The Pacific Northwest is beautiful, particularly in summer, which is why I tend to doubt the reality of the deep autumn chill that hung heavily over the valley during our hike into the woods and along the river. Based on that memory alone, I would say that the region was nothing short of ominous, even hostile.
Steam rose from the coldly churning river. Craig charged onward, the crude map clutched in one fist, a flashlight in the other. I spent the majority of the journey calling out my doubts about the authenticity of the map, and my worries over the potential dangers we were putting ourselves in by traipsing into the alien woods in the dead of night.
My protests were in vain. Craig would not yield until he had drunk in the Williams site with his own eyes.
And when our path finally intersected with the tower, or rather its remnants, Craig toppled just as our destination must have, perhaps on a night as Gothic as this one.
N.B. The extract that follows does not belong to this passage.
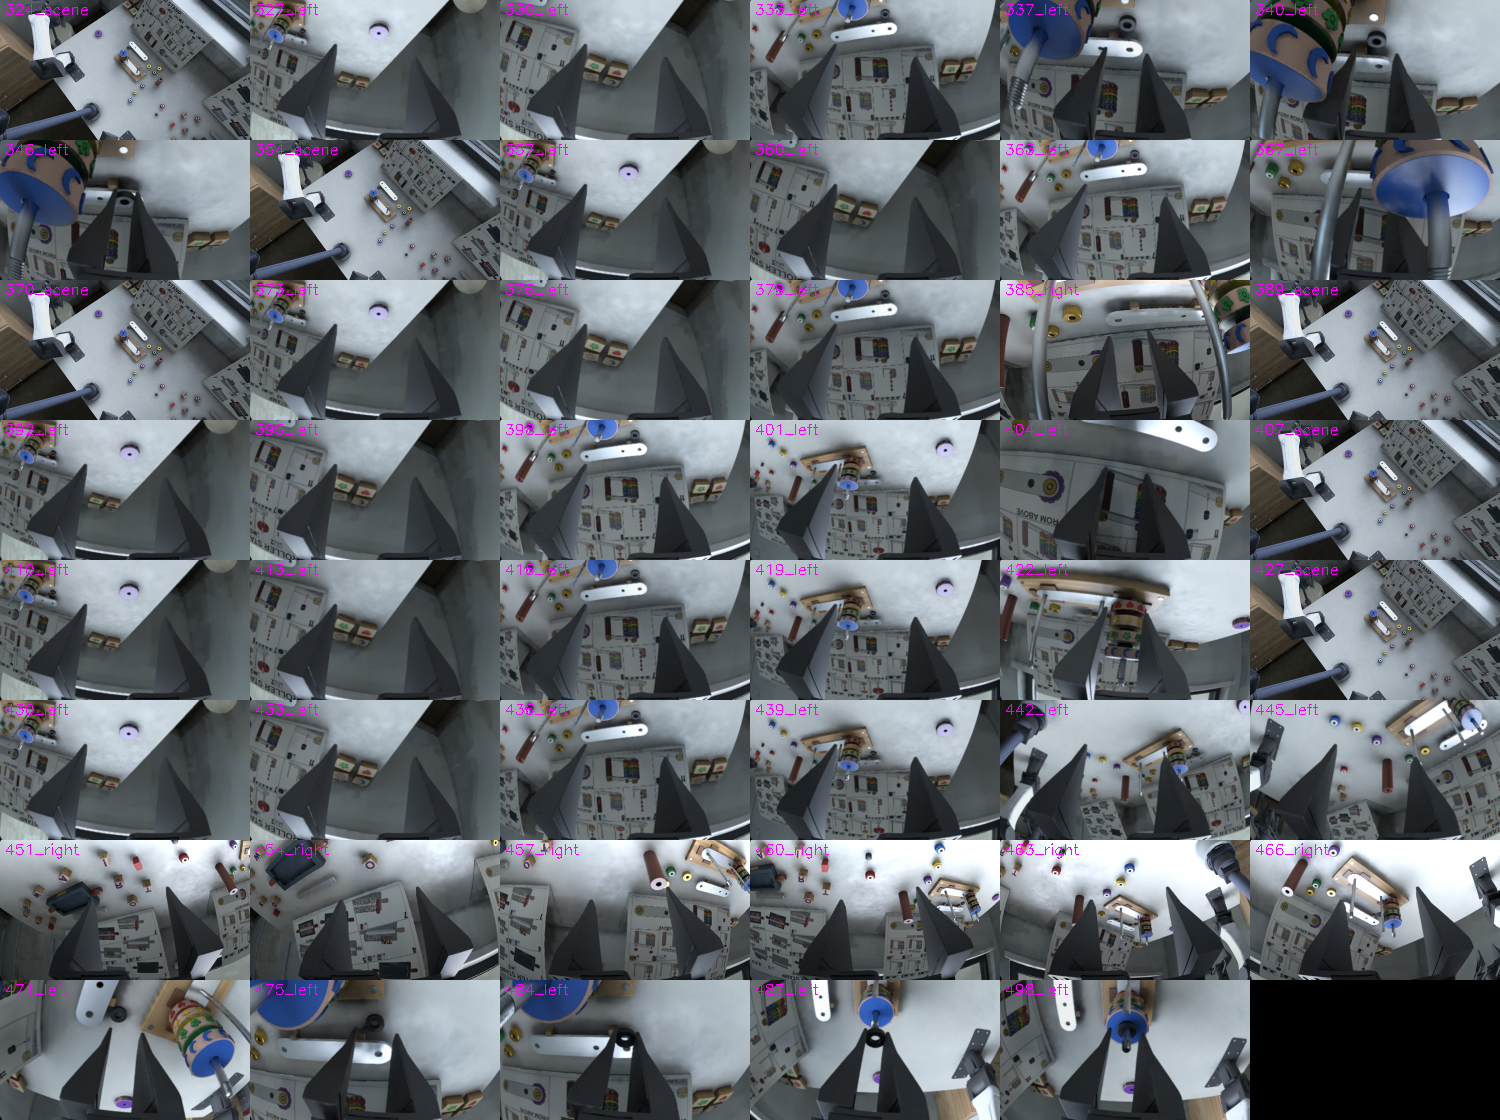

It must have been an impressive, imposing monument at one time. Assuming of course that one can judge a thing solely by examining its bones, for that was all that was left of Simon Gregory Williams’ sanctuary. Whoever or whatever had destroyed the tower must have done so with great force, for Craig and I had begun to stagger over the chunks of cinderblock for a good half-mile before we finally came to the clearing. We both stood, our ankles aching from the sudden jerks and twists they had endured. The two of us looked upon the twisted shape by the moon’s grey light. It seemed to spiral up from the fallow soil like a stalk of redbrick and iron.